Thoreau’s God

  • By Richard Higgins
  • University of Chicago Press
  • 224 pp.

This one’s a heavy lift, but it just might help you connect with the divine.

Thoreau’s God

“Our religion is where our love is.”
                                        – Henry David Thoreau

You could be forgiven for wanting to skip yet another book about Henry David Thoreau, a literary and personal hero to me and millions of others, but a man whose writing can feel like the intellectual equivalent of childhood vegetables: You have to be forced to eat it. Every time I read something by or about him, I flip from wanting to run outside and shout Thoreau’s name on high because I so revere the man, to bashing my head against a tree because he can be so agonizing to decipher.

I’d be lying if I didn’t report that Thoreau’s God, by former Boston Globe staff writer Richard Higgins, sent me both to the mountaintop and to the tree. I probably spent as much time in its pages wondering why I continue to torture myself with Thoreau as I did reveling in the life lessons he bestows. This is what happens when you combine such massive subjects as the great inscrutable being himself…and God.

But the book is worth the labor required to get through it. Thoreau’s God is an invitation to join hands with the transcendentalist, explore nature, find out who or what God is to you, and develop (or refine) your personal spiritual practices to honor that divine mystery.

For funsies, Higgins and Thoreau also help you assess what you consider to be religion.

“For Thoreau, religion is a matter of who we are and how we live — in particular, whether we act justly toward all life, human and nonhuman,” Higgins writes in his preface. “And what matters more than any one faith is an attitude of faithfulness.” Here and elsewhere, the author does a better job than Thoreau at explaining what Thoreau means.

Thoreau at his spiritual best is a comprehensible, soul-lifting poet worthy of those prerequisite head-bashing bandages, and Higgins wisely quotes classic lines from his most notable works, including this breathtaking snippet from Thoreau’s essay “Walking”:

“I believe in the forest, and in the meadow, and in the night in which the corn grows.”

Perhaps the most compelling argument Higgins makes is that Thoreau didn’t see Nature (with a capital N) only as God — but also as a product of God. “Blessed are they who never read a newspaper,” Thoreau wrote in a letter, “for they shall see Nature, and through her, God.”
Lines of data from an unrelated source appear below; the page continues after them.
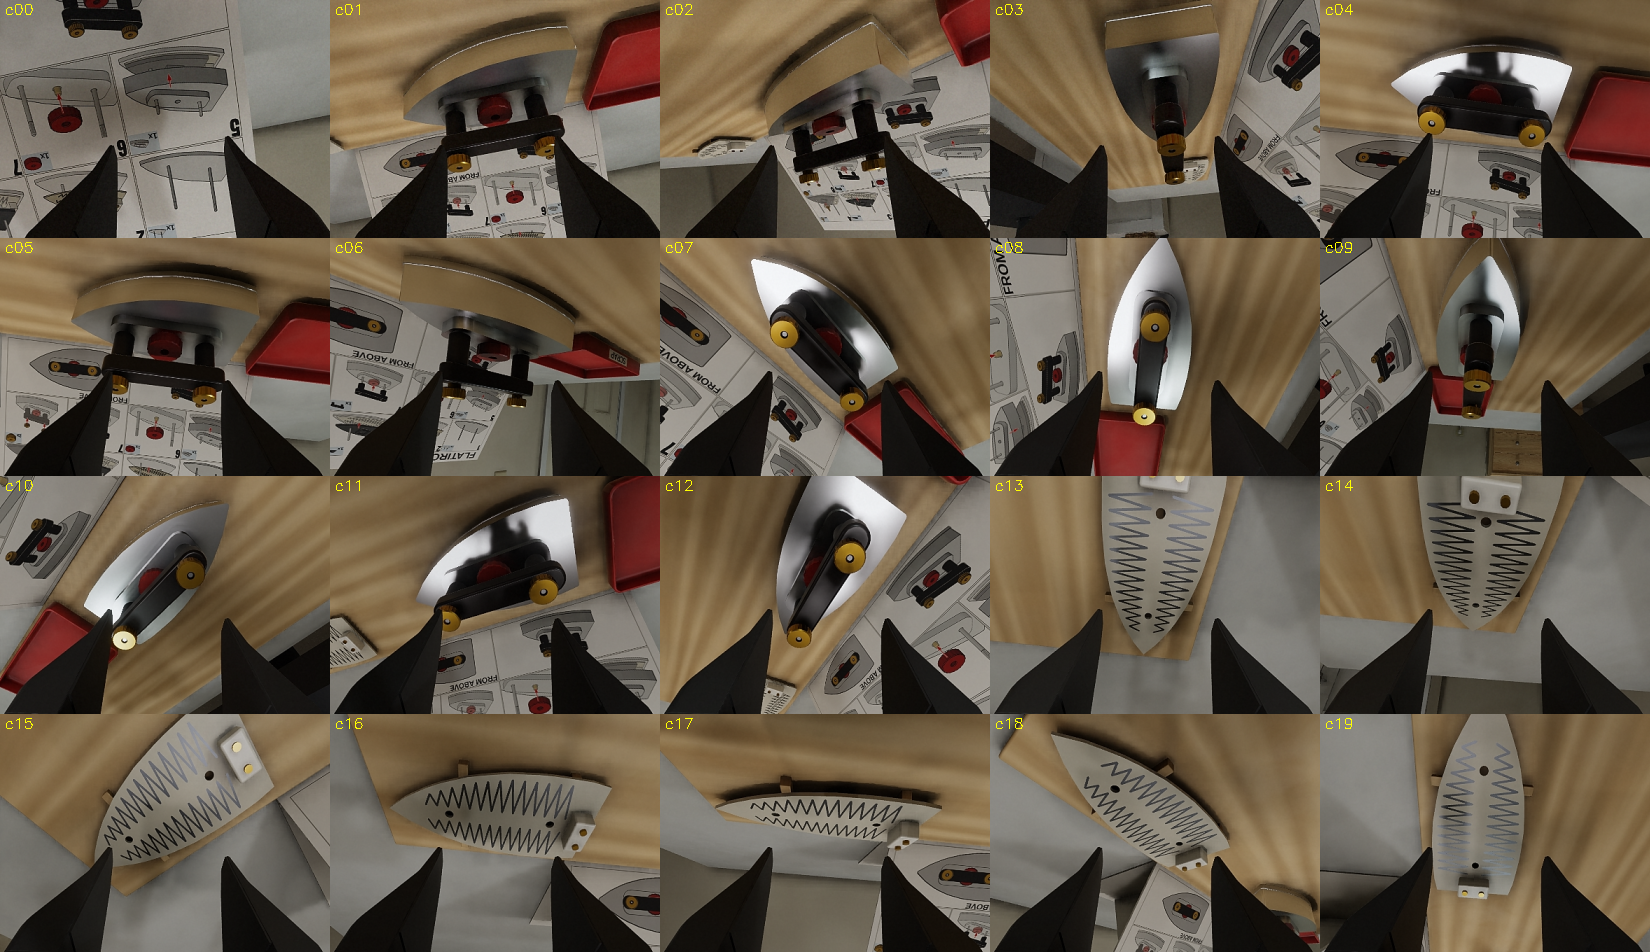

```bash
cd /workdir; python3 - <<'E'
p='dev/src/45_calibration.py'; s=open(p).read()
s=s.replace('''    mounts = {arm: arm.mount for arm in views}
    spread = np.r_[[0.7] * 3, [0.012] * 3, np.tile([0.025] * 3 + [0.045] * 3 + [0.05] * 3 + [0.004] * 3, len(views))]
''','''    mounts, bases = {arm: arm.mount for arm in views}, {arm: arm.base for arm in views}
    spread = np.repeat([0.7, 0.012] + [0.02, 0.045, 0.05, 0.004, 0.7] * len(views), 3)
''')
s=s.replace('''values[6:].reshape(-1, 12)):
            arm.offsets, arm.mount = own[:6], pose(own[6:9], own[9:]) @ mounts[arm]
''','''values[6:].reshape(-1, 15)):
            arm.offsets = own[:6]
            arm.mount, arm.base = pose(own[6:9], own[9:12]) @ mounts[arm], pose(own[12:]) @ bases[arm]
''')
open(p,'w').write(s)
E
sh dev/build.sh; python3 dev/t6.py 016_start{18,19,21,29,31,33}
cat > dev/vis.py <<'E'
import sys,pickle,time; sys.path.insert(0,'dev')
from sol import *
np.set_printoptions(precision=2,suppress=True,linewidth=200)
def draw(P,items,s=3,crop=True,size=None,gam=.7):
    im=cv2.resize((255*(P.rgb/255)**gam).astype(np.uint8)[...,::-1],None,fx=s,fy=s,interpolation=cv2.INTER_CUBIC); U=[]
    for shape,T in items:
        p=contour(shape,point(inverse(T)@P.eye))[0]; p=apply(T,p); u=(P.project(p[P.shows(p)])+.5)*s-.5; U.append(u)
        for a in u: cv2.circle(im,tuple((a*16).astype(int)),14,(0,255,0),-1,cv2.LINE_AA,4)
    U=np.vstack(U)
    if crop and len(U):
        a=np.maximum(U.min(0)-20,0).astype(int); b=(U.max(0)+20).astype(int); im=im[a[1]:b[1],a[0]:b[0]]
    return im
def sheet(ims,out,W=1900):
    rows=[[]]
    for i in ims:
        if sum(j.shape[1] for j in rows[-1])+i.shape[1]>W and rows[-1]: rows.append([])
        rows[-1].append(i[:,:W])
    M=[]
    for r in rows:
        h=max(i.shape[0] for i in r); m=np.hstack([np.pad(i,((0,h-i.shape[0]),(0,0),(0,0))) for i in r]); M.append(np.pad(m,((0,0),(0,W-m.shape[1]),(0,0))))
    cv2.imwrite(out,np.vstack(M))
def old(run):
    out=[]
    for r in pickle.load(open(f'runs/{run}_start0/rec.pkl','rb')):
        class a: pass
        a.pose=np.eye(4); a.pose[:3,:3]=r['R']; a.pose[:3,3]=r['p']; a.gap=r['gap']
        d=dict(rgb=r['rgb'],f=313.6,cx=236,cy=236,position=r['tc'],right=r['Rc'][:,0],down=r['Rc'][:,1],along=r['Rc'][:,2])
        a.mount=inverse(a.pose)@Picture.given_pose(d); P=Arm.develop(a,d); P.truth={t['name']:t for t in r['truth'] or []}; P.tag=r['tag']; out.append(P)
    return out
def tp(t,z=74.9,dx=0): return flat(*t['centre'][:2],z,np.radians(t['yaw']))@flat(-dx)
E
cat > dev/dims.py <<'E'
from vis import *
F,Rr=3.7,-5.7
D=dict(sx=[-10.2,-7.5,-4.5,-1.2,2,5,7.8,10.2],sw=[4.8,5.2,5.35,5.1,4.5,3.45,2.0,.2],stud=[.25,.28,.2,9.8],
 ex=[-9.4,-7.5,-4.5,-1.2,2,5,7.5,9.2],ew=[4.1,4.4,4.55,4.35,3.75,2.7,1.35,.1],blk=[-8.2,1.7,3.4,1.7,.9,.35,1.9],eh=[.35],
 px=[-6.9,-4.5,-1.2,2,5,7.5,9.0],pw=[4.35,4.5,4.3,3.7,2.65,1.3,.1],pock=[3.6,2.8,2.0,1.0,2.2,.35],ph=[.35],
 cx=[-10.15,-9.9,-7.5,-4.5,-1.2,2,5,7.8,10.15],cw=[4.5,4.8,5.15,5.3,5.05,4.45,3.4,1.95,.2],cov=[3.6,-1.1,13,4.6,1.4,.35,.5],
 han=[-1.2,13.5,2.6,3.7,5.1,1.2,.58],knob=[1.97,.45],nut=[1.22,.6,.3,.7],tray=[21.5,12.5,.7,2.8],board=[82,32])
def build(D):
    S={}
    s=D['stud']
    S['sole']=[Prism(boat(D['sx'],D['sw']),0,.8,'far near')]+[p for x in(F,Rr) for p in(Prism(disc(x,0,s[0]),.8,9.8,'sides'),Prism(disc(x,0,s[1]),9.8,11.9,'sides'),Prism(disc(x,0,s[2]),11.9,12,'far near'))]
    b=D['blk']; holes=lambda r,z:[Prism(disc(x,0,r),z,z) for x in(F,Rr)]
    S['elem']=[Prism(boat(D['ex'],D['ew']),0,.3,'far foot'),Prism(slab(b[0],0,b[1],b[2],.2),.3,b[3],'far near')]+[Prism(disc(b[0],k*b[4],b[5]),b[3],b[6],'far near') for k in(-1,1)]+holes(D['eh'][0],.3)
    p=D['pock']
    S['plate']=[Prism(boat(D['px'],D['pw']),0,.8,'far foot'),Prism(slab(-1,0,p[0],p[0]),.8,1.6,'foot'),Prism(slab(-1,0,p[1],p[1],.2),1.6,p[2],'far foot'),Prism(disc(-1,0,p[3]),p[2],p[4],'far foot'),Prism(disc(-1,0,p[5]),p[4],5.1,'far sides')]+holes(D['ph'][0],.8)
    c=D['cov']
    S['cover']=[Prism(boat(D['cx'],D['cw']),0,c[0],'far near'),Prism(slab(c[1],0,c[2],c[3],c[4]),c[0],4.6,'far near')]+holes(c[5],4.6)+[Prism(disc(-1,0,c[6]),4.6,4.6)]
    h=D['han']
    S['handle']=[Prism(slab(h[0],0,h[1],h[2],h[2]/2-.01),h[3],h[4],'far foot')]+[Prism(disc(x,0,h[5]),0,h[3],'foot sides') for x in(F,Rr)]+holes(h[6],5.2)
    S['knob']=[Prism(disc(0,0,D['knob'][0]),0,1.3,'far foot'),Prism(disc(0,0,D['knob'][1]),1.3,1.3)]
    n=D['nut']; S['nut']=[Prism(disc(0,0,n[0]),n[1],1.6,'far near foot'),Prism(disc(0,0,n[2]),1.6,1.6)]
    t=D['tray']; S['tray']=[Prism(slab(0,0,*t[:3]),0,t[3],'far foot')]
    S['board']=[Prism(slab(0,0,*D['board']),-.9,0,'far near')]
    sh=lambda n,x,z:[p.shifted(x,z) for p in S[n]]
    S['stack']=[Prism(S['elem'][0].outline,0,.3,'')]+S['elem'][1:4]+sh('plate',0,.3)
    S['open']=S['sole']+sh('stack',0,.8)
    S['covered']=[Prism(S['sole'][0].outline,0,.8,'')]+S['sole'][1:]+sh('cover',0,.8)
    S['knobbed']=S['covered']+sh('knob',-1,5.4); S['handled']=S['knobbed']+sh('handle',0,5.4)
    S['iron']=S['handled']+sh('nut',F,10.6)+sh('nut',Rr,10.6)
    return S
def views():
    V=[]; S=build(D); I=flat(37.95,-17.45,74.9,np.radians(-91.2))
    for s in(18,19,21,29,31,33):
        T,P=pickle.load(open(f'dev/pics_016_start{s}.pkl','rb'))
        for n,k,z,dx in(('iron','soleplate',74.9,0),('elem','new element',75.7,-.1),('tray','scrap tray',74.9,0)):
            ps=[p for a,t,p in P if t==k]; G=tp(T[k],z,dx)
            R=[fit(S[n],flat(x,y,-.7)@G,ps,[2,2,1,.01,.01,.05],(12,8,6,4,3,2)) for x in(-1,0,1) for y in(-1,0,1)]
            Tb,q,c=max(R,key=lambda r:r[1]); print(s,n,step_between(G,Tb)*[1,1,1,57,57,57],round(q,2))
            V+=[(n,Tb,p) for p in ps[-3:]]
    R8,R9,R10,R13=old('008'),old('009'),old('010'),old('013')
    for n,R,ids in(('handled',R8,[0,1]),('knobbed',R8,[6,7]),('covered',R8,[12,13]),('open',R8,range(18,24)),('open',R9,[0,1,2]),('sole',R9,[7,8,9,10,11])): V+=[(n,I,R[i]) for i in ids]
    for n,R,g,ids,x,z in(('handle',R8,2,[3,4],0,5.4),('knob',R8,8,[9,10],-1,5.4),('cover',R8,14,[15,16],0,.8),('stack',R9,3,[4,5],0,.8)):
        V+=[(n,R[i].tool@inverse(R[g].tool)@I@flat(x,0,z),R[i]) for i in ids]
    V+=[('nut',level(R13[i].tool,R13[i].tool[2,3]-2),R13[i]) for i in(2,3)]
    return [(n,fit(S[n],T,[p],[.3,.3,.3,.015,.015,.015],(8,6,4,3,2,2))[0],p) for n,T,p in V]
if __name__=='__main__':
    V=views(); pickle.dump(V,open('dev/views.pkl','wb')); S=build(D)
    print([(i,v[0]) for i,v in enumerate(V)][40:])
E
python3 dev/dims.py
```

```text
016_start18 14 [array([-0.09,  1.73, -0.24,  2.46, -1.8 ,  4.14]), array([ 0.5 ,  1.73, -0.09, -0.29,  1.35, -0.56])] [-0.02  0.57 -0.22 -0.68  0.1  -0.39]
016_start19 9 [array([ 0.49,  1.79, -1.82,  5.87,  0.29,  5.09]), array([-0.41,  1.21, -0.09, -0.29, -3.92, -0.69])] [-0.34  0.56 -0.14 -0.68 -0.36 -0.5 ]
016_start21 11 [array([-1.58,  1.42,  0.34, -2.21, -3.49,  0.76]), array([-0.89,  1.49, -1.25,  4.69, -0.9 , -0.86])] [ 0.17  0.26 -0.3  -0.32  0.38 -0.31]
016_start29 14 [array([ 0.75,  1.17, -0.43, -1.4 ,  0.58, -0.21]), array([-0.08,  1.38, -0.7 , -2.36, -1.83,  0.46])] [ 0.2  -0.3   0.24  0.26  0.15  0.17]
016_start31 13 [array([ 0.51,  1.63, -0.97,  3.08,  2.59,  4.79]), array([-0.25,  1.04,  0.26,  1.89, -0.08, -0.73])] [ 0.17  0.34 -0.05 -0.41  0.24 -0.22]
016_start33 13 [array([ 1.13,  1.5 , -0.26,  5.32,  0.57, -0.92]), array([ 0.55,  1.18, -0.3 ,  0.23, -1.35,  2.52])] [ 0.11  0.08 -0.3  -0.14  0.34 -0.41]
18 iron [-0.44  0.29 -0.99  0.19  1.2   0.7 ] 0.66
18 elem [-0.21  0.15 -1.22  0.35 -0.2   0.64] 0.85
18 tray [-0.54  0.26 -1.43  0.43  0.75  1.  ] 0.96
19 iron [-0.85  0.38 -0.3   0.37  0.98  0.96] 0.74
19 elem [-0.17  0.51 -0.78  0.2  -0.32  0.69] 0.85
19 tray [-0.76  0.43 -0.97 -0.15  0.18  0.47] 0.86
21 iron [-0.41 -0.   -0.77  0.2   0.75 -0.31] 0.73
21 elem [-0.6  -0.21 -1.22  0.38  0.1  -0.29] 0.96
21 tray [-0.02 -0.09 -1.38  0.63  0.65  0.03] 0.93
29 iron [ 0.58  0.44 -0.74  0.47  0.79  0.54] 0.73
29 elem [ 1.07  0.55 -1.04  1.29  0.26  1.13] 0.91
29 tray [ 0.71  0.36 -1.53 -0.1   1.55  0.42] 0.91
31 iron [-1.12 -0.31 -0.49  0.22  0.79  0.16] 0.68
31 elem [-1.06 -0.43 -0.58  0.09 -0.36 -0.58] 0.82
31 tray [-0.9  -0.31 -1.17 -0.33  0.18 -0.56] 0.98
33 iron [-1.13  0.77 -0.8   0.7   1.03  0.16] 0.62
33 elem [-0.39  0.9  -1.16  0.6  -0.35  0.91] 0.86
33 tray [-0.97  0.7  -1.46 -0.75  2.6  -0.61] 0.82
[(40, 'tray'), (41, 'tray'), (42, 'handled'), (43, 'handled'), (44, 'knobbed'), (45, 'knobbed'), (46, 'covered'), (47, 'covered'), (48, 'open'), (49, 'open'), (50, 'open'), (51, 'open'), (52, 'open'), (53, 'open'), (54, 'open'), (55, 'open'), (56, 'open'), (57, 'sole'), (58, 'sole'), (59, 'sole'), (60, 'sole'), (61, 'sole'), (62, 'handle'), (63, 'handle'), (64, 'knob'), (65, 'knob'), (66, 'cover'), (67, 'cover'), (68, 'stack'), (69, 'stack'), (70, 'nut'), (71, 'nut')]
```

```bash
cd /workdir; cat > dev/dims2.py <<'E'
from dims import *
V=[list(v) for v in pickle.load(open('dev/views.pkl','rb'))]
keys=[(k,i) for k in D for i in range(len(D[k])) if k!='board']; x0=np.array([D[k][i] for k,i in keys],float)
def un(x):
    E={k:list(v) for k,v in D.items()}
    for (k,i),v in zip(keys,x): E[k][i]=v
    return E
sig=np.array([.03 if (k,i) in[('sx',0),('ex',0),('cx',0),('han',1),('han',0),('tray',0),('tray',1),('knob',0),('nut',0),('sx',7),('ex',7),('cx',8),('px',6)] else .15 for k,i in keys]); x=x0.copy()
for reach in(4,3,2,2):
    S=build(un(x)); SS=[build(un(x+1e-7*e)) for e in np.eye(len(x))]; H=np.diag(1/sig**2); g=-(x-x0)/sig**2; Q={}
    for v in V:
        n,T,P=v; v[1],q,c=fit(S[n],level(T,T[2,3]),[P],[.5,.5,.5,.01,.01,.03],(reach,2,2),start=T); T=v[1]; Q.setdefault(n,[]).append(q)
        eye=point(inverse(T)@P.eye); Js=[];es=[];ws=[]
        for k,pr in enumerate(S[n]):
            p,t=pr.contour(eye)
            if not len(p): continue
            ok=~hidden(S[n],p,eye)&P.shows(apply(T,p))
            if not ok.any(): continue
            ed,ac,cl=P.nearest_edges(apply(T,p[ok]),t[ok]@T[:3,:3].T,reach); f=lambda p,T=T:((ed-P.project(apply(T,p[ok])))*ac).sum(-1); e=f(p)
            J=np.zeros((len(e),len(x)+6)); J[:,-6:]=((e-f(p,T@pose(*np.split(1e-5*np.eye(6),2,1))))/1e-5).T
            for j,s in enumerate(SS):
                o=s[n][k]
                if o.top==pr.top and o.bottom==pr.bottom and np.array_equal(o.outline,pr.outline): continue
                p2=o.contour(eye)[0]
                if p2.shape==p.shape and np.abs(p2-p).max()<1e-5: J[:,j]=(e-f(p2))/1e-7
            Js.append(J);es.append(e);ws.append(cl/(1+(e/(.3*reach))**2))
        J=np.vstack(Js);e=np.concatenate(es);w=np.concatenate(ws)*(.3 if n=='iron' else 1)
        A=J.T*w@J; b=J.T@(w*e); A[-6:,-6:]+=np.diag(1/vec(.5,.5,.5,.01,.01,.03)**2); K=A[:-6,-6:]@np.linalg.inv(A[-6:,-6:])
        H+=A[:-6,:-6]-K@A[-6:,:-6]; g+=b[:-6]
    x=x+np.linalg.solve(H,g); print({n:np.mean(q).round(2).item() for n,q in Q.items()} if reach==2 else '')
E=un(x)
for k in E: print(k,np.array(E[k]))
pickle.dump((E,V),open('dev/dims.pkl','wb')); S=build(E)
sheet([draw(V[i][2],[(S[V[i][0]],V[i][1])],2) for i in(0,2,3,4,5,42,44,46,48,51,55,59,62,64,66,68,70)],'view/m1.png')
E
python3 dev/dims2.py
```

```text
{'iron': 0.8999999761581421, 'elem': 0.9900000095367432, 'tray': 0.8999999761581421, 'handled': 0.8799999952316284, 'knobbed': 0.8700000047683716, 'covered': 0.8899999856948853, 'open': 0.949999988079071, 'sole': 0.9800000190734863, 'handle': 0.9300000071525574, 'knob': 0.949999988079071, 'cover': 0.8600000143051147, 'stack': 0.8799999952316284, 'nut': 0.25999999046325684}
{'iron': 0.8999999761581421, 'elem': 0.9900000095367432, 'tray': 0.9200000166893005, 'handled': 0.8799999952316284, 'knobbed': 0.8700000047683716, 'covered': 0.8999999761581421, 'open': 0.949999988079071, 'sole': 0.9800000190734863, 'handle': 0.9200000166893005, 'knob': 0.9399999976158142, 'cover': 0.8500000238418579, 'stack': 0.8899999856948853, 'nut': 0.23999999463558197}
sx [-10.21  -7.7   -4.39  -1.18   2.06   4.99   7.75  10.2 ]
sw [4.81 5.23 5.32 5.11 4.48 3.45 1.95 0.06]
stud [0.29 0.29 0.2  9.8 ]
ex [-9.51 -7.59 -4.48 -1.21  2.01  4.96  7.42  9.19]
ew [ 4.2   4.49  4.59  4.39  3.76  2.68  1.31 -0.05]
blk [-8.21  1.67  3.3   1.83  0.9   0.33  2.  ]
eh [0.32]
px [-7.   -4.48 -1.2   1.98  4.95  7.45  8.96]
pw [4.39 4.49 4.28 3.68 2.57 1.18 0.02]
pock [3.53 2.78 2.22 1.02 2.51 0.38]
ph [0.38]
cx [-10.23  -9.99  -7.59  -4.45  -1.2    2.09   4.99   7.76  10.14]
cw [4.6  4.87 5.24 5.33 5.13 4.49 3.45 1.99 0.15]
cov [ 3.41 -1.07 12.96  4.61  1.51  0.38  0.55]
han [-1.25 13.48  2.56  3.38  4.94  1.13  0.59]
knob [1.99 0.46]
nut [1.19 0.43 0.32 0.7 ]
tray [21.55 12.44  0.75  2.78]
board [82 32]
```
The logical next step for building (or strengthening) a relationship with a great spirit is figuring out how to commune with it. Thoreau was not a man who believed worshiping inside buildings was the best way to connect with God. Higgins sums up his subject’s habits this way:

“Thoreau strove to experience the sacred through spiritual practices, such as walking, meditation, close observation of nature, reading, keeping a journal, prayer, hoeing beans, and purifying his body through diet and bathing.”

The author adds that Thoreau viewed “contemplation, moral introspection, and reading the natural world as a second scripture.”

I submit that spiritual practices can be anything you want — and that you don’t need to live alone in a cabin in the woods to suck the marrow out of life. Instead, take baby steps. Go outside to your nearest tree every morning, inhale deeply, and absorb the beauty all around you. You can figure out the rest from there. (Need a little bit of hand-holding to get you going? I suggest an online course through the Center for Spirituality in Nature called the Spiritual Wisdom of Trees: Insights from our Elders.)

For Higgins, Thoreau was about the ever-deliberate task of seeking God. “My profession is to be always on the alert to find God in nature, to know his lurking places,” he quotes. “To attend all the oratories, the operas in nature.”

Higgins’ book pairs nicely with another work published this year by Barry M. Andrews, The Gospel According to This Moment: The Spiritual Message of Henry David Thoreau (not to mention David Gessner’s Quiet Desperation, Savage Delight, one of my favorite recent additions to Thoreauviana). Andrews zeroes in on a theme Higgins also covers — Thoreau’s belief in the virtue of living with purpose in the present moment. Neither Andrews nor Higgins, however, makes any claims that Thoreau set out to blaze a trail for us.

“Although the creativity of Thoreau’s religious thought and its centrality to his life’s work is increasingly being recognized by scholars, he did not leave a clearly marked or easy-to-follow spiritual path for others,” Higgins writes.

Thoreau’s God and Thoreau’s work, though, deliver an open invitation for everyone to start walking.